Why bother? Because reads and writes have fundamentally different needs. Your write model cares about validation and consistency: is this order valid? does this customer have enough credit? Your read model cares about speed: show me all orders for customer X, sorted by date, with their current status.
A practical example:
Your e-commerce site processes 100 orders per minute but handles 10,000 product searches per second. With CQRS:
- Write side: Validates orders, manages inventory, processes payments. Needs ACID transactions. Might use PostgreSQL.
- Read side: Serves product catalogs, search results, recommendations. Optimized for speed. Might use Elasticsearch or Redis.
Events bridge the gap. When inventory changes on the write side, an InventoryUpdated event propagates to update the search index.
pub type ProductId { ProductId(String) }
pub type ReserveStock {
ReserveStock(product_id: ProductId, quantity: Int)
}
pub type InventoryEvent {
StockReserved(product_id: ProductId, reserved: Int, available: Int)
StockReservationFailed(product_id: ProductId, reason: String)
}
// Write side: handle command, emit event
pub fn handle_reserve_stock(
cmd: ReserveStock,
inventory_repository: InventoryRepository,
event_bus: EventBus,
) -> Result(Nil, InventoryError) {
use item <- result.try(inventory_repository.find(cmd.product_id))
case item.available >= cmd.quantity {
False -> Error(InsufficientStock(cmd.product_id, item.available))
True -> {
let remaining = item.available - cmd.quantity
use _ <- result.try(inventory_repository.reserve(cmd.product_id, cmd.quantity))
StockReserved(cmd.product_id, cmd.quantity, remaining)
|> event_bus.publish
Ok(Nil)
}
}
}
// Read side: update search index
pub fn on_stock_reserved(event: InventoryEvent, search: ProductSearchIndex) -> Nil {
let StockReserved(product_id, _, available) = event
search.update(product_id, [
#("available", json.int(available)),
#("in_stock", json.bool(available > 0)),
])
}
You probably don’t need CQRS for most applications. It adds real complexity. But when you’re serving 100x more reads than writes, or when your read models need to look completely different from your write models, it earns its keep.
The Payload Spectrum
Okay, so events announce facts. But how fat should they be? This is where you’ll get into arguments.

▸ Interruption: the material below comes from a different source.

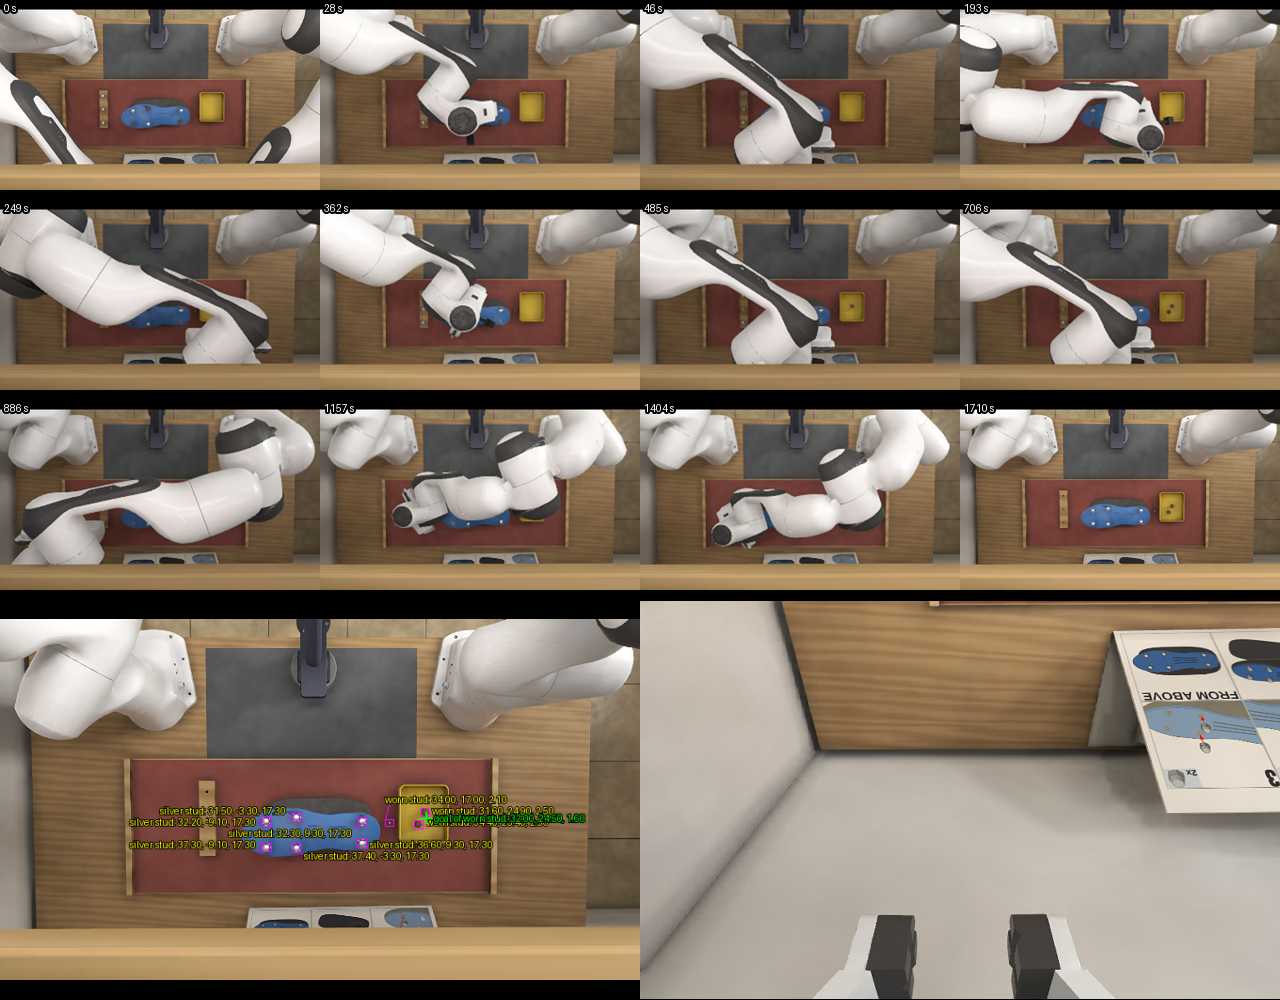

Consider OrderPlaced. It could be:
Minimal (Event Notification):
{ "type": "OrderPlaced", "orderId": "ord-123" }
Maximal (Event-Carried State Transfer):
{
"type": "OrderPlaced",
"orderId": "ord-123",
"customer": { "id": "cust-456", "name": "Alice", "email": "alice@example.com", "tier": "gold" },
"items": [
{ "sku": "WIDGET-A", "name": "Blue Widget", "quantity": 2, "price": 29.99 },
{ "sku": "GADGET-B", "name": "Red Gadget", "quantity": 1, "price": 49.99 }
],
"shipping": { "address": "123 Main St", "method": "express", "cost": 12.99 },
"totals": { "subtotal": 109.97, "tax": 9.90, "shipping": 12.99, "total": 132.86 }
}
Both are valid. The right choice depends on who’s consuming the event and what they need to do with it.
Event Notification (Thin Events)
The Event Notification pattern uses minimal payloads. The event says what happened, not everything about it.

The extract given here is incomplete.